19 February 2010

THE DIN IN DINNER

Exterior of Avec, Chicago. Photo by author, February 2010.

Counter seating at Avec, Chicago. Photo by author, February 2010.

Exterior of Graham Elliot, Chicago. Photo by author, February 2010.

Detail of Graham Elliot dining room, Chicago. Photo by author, February 2010.

In "Pass the Salt...and a Megaphone" (Wall Street Journal, 3 February 2010), Katy McLaughlin noted a 2000s trend in fine-dining restaurants: increasing noise. According to McLaughlin, "Upscale restaurants have done away with carpeting, heavy curtains, tablecloths, and plush banquettes gradually over the decade, and then at a faster pace during the recession, saying such touches telegraph a fine-dining message out of sync with today's cost-conscious, informal diner. Those features, though, were also sound absorbing." The critic goes on to explain that, in addition to reducing sound buffers, restaurants have made sure to add louder noise makers.
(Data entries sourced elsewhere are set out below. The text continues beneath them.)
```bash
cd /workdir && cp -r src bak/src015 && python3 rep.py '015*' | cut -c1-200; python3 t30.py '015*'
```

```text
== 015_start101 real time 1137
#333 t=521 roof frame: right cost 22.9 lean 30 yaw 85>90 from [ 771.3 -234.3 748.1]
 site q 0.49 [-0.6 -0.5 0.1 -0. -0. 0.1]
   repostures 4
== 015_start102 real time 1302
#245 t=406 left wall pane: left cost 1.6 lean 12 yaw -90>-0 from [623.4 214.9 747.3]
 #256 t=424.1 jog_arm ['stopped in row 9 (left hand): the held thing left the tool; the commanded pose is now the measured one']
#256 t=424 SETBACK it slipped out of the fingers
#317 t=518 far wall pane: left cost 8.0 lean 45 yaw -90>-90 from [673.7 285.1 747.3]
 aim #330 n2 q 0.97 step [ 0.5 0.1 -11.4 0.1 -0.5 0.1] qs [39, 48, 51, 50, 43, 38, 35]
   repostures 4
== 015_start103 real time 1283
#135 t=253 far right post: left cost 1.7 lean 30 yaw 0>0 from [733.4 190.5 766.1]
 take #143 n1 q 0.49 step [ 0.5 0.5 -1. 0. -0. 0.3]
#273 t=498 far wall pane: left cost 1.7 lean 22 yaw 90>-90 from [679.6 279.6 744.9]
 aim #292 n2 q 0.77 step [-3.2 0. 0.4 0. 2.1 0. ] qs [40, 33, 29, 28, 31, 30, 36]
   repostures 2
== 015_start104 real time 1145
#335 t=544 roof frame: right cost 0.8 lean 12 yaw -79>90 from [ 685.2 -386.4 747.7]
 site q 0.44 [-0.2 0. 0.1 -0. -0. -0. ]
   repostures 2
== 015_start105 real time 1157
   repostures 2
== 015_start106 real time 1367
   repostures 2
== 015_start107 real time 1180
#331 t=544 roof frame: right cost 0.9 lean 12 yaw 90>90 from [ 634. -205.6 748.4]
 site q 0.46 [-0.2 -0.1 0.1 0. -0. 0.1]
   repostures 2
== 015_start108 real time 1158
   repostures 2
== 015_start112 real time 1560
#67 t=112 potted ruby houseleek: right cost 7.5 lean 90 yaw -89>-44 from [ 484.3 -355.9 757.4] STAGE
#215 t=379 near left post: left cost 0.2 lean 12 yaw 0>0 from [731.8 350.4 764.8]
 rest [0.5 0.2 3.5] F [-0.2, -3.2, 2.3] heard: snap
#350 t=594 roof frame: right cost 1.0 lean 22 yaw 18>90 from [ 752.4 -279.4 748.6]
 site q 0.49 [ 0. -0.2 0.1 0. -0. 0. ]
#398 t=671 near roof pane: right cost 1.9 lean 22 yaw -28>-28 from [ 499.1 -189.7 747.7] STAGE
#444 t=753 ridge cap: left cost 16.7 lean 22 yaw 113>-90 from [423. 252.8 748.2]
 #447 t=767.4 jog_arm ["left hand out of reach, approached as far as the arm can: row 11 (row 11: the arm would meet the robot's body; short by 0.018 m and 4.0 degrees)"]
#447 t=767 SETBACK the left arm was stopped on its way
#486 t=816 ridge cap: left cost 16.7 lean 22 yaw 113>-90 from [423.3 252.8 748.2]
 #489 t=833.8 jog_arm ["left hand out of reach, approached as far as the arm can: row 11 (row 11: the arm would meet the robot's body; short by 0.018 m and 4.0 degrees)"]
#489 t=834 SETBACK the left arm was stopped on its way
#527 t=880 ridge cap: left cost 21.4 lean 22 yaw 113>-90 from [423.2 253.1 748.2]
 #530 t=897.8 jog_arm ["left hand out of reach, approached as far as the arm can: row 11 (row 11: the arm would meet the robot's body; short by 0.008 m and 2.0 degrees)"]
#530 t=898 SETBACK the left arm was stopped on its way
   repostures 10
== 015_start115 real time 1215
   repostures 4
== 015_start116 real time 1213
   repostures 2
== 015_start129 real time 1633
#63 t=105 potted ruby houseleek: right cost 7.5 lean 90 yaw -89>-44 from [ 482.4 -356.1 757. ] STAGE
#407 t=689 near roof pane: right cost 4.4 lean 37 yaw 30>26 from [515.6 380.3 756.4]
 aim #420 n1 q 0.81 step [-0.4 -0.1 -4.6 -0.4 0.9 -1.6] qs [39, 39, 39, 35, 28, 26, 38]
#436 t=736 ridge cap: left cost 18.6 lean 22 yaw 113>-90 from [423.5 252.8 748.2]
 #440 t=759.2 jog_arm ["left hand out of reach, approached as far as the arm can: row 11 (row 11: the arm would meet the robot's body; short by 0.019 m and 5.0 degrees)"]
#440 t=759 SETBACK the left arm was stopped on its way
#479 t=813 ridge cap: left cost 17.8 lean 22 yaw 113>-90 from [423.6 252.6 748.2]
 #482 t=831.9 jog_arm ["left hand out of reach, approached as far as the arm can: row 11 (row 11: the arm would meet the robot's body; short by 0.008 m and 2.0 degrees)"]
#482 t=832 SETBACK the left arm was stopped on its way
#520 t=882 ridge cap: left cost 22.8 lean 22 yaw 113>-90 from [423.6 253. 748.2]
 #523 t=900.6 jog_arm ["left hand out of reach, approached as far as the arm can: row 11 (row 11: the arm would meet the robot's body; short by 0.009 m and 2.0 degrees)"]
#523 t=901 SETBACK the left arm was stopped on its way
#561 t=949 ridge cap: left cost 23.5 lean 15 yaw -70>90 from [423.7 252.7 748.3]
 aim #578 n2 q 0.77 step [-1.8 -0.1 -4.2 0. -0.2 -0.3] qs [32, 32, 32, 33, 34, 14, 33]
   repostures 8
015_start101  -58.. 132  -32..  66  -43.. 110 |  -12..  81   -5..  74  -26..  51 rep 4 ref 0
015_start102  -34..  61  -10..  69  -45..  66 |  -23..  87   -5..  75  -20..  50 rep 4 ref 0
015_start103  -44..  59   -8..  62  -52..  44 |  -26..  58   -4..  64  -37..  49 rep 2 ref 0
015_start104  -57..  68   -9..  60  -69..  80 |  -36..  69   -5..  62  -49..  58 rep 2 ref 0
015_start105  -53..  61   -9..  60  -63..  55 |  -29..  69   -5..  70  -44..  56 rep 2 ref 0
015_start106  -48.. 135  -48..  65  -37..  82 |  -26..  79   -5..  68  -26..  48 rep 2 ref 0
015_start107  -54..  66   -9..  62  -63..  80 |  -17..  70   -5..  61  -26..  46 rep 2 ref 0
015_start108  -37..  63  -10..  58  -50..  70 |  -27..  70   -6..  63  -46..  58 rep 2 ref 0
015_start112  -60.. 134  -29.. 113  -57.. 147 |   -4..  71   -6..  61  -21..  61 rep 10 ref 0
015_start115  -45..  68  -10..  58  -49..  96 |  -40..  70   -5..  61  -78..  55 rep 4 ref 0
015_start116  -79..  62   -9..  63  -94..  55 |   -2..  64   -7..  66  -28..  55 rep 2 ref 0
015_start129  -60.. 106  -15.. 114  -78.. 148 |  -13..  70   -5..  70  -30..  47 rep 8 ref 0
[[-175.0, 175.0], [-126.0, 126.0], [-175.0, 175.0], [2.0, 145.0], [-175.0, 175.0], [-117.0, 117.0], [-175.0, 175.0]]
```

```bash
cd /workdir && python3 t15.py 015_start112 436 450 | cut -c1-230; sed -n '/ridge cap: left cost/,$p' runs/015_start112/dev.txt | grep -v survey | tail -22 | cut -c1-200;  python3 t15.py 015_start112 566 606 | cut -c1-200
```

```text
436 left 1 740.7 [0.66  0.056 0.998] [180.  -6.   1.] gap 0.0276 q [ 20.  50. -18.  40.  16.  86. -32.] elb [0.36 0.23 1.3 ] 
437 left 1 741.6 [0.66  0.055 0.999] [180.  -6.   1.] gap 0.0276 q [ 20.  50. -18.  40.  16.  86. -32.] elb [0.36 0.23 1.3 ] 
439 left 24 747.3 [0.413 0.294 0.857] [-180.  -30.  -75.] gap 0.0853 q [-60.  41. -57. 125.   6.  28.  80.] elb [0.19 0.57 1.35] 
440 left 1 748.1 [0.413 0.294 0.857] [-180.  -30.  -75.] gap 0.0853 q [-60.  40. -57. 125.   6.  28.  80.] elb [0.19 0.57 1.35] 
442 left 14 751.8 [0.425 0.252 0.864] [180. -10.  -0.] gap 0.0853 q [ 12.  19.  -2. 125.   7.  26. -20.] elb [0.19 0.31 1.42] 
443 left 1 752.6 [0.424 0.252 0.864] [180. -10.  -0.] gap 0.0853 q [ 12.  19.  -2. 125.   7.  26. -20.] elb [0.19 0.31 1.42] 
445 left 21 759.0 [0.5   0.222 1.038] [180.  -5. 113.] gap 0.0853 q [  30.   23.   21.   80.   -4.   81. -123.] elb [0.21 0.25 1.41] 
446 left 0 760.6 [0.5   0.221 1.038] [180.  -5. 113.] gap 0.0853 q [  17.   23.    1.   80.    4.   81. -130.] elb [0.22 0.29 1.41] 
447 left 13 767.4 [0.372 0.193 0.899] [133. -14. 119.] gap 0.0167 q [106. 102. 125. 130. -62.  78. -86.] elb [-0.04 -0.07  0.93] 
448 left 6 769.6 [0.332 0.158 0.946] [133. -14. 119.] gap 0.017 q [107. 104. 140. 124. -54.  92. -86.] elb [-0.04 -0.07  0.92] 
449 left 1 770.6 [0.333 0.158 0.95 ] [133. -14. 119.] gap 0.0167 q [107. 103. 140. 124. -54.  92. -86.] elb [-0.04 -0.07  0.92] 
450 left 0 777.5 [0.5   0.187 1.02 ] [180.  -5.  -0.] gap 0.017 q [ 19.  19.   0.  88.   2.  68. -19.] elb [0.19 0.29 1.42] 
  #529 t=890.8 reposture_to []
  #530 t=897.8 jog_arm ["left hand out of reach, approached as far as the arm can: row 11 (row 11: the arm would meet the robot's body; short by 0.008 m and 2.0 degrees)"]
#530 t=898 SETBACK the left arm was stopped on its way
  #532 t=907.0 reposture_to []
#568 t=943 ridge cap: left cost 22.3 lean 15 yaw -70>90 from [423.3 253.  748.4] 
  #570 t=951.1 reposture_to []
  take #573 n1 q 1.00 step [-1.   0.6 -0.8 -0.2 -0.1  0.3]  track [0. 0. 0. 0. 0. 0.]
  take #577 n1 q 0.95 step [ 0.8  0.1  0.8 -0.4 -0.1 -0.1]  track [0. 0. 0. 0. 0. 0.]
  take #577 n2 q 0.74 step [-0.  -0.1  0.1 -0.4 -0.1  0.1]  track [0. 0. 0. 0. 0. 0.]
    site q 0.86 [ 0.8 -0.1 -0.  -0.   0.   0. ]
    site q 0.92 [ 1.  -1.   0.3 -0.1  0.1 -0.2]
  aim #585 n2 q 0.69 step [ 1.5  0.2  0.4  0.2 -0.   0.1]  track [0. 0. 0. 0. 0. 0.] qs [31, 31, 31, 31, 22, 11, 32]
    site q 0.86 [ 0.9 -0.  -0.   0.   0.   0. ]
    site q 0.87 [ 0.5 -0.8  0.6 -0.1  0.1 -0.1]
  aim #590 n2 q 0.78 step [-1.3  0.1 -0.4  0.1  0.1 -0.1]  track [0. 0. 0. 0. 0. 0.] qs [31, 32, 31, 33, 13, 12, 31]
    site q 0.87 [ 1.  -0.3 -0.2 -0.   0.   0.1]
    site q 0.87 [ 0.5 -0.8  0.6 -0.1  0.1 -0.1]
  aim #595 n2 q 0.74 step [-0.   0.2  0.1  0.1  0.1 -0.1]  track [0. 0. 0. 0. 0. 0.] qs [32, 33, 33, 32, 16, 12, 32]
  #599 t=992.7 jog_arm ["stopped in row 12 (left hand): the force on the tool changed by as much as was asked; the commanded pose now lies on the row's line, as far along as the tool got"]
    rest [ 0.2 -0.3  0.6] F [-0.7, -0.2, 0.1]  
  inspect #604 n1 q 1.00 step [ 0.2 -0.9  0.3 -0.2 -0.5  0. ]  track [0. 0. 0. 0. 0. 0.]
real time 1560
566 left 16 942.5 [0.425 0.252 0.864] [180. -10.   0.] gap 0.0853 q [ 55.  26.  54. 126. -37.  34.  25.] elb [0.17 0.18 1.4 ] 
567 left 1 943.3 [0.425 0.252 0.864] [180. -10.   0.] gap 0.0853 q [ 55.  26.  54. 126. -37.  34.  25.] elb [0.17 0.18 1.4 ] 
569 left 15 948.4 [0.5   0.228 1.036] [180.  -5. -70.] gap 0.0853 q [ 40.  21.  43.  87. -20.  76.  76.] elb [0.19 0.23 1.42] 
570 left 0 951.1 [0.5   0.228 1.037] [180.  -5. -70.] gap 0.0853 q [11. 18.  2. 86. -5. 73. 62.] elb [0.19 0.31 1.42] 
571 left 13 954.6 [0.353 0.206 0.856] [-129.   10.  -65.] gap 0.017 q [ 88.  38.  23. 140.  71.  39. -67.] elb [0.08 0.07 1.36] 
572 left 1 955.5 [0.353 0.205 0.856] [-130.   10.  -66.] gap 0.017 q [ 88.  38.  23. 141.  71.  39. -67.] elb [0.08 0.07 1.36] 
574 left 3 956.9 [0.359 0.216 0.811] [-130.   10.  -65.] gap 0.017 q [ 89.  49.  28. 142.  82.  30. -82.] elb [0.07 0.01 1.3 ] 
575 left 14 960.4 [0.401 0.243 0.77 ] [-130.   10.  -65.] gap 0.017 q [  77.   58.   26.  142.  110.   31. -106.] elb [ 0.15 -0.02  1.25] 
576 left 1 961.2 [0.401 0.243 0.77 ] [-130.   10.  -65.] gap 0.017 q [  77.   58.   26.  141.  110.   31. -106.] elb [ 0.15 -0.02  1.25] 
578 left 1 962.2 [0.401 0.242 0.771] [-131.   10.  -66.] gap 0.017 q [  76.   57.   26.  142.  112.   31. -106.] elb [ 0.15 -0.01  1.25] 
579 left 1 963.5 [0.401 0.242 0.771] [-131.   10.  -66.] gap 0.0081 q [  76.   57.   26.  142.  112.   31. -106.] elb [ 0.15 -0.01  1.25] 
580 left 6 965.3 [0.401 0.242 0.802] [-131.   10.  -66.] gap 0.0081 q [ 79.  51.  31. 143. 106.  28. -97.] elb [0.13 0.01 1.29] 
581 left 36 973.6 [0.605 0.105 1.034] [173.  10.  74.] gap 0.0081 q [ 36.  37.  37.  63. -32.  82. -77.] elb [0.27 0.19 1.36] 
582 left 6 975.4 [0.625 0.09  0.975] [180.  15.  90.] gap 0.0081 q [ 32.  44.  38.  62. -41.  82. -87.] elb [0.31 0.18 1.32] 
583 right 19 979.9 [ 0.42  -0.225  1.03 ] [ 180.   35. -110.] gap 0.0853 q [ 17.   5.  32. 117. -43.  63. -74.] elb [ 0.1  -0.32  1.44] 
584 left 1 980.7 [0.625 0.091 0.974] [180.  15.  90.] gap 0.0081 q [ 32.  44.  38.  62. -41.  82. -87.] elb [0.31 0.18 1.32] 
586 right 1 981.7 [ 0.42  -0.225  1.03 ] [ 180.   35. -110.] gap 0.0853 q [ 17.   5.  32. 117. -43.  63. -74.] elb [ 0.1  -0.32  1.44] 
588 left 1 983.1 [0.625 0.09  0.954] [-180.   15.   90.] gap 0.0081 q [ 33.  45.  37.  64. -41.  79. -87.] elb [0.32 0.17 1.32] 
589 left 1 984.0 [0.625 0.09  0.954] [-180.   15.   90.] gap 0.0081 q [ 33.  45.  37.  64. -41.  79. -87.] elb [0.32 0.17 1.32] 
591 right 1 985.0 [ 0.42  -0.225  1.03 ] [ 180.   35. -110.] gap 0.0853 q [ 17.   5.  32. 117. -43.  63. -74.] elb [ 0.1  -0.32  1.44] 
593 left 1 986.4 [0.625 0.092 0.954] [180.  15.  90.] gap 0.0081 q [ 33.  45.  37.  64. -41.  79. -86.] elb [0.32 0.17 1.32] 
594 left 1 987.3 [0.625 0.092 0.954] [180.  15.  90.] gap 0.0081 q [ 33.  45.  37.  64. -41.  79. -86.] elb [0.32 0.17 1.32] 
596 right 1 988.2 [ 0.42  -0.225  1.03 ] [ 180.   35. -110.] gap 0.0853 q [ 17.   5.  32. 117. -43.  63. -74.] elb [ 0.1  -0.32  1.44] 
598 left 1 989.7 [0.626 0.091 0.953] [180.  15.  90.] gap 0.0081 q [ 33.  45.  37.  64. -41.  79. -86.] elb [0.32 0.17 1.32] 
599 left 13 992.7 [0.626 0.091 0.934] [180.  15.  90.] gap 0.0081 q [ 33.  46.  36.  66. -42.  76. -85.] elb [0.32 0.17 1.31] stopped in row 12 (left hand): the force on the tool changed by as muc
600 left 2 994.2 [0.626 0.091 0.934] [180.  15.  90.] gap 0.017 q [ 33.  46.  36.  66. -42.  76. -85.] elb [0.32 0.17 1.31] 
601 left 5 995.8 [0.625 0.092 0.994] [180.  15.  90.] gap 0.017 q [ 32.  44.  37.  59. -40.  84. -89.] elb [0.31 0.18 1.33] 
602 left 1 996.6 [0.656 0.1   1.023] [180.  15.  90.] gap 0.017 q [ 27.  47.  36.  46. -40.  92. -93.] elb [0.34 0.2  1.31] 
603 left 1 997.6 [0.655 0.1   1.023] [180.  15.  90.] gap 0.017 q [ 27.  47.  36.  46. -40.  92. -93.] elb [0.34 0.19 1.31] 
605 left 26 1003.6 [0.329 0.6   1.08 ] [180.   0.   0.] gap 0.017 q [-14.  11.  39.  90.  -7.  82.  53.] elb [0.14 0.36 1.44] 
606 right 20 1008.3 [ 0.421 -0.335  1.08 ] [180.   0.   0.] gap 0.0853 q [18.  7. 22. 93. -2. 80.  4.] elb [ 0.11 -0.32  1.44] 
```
Everything from open kitchens to bars to energetic, sometimes downright deafening, music has upped the noise level in places with hard surfaces for floors, walls, and tables. Attempts to talk over the din just heighten the din.

The Chicago restaurant Graham Elliot (2008-), pictured above, could be a poster child for McLaughlin's article. Basically, it is a loft. It is all exposed brick walls and ceiling ducts. These elements are complemented throughout by hard tables and floors. When I visited, on 13 February, the soundtrack of 1980s pop was loud enough to be heard over a packed and talkative crowd. The epitome of restaurants on the new-and-notable list, deservedly so for its top-notch and creative cuisine, Graham Elliot is also a sonic tinderbox.

To McLaughlin's observations about noise, I would add one more. The concurrent trends at culinarily ambitious restaurants toward communal tables and/or counter seating are subsets and exacerbators of the tendency toward loudness. Restaurants such as Avec (2003-), pictured above, and The Publican (2008-) in Chicago, the Momofuku restaurants (2006-) in New York, and The Bazaar by Jose Andres (2008-) in Los Angeles not only feature hard floors, walls, and tables; and, in most cases, also lively music. They compound these features by seating arrangements that encourage conviviality among strangers and friends alike.

In her article, McLaughlin resuscitates a truism in restaurant design: that noise level in restaurants is a predictor of client age. The higher the decibels, the younger the crowd. I'd put a finer point on this claim. Loudness is not only something, as McLaughlin suggests, that young folks can withstand. It is something they are prone to liking.

Environmental loudness is de-inhibiting in ways conducive to young people's needs. The young, particularly the single, tend to want to meet new people when they go out more than older people do, so environments encouraging socially outgoing behavior, a signal of which is the sound level, facilitate mingling. Due perhaps to their higher energy level, young people are more likely to want to be loud than older folks, and an environment in which high decibels are tolerated or even encouraged might make a young person feel comfortable behaving spontaneously. There is more auditory "room" for them to move around in. The less constricting sound space acts as a behavioral cue.

McLaughlin claims that this newer--and younger--fine diner desires a more informal dining experience. This much agrees with my own observations above about the young consumer. Where I part ways with McLaughlin, however, is with her claim that the same diner is "cost-conscious." While there could be some truth to this, I believe McLaughlin is largely conflating the diner with the restaurateur. With entrees in the thirty-dollar range at many of these restaurants, the cost of a night out at any one of them can be comparable to the white-table-cloth places. But to be able to charge thirty-something for an entree without the overhead of laundering linens and deep-cleaning carpets night after night is of greatest financial advantage to the restaurateur.

Perhaps, then, the young customer is not the only one being heard in this din. Loud and clear!

(P.S. The "pot roast," using beef cheeks, and the deconstructed-reconceptualized "carrot cake" at Graham Elliot were so incredibly divine, and the service so knowledgeable and nice, I would cross any sonic barrier to eat there again.)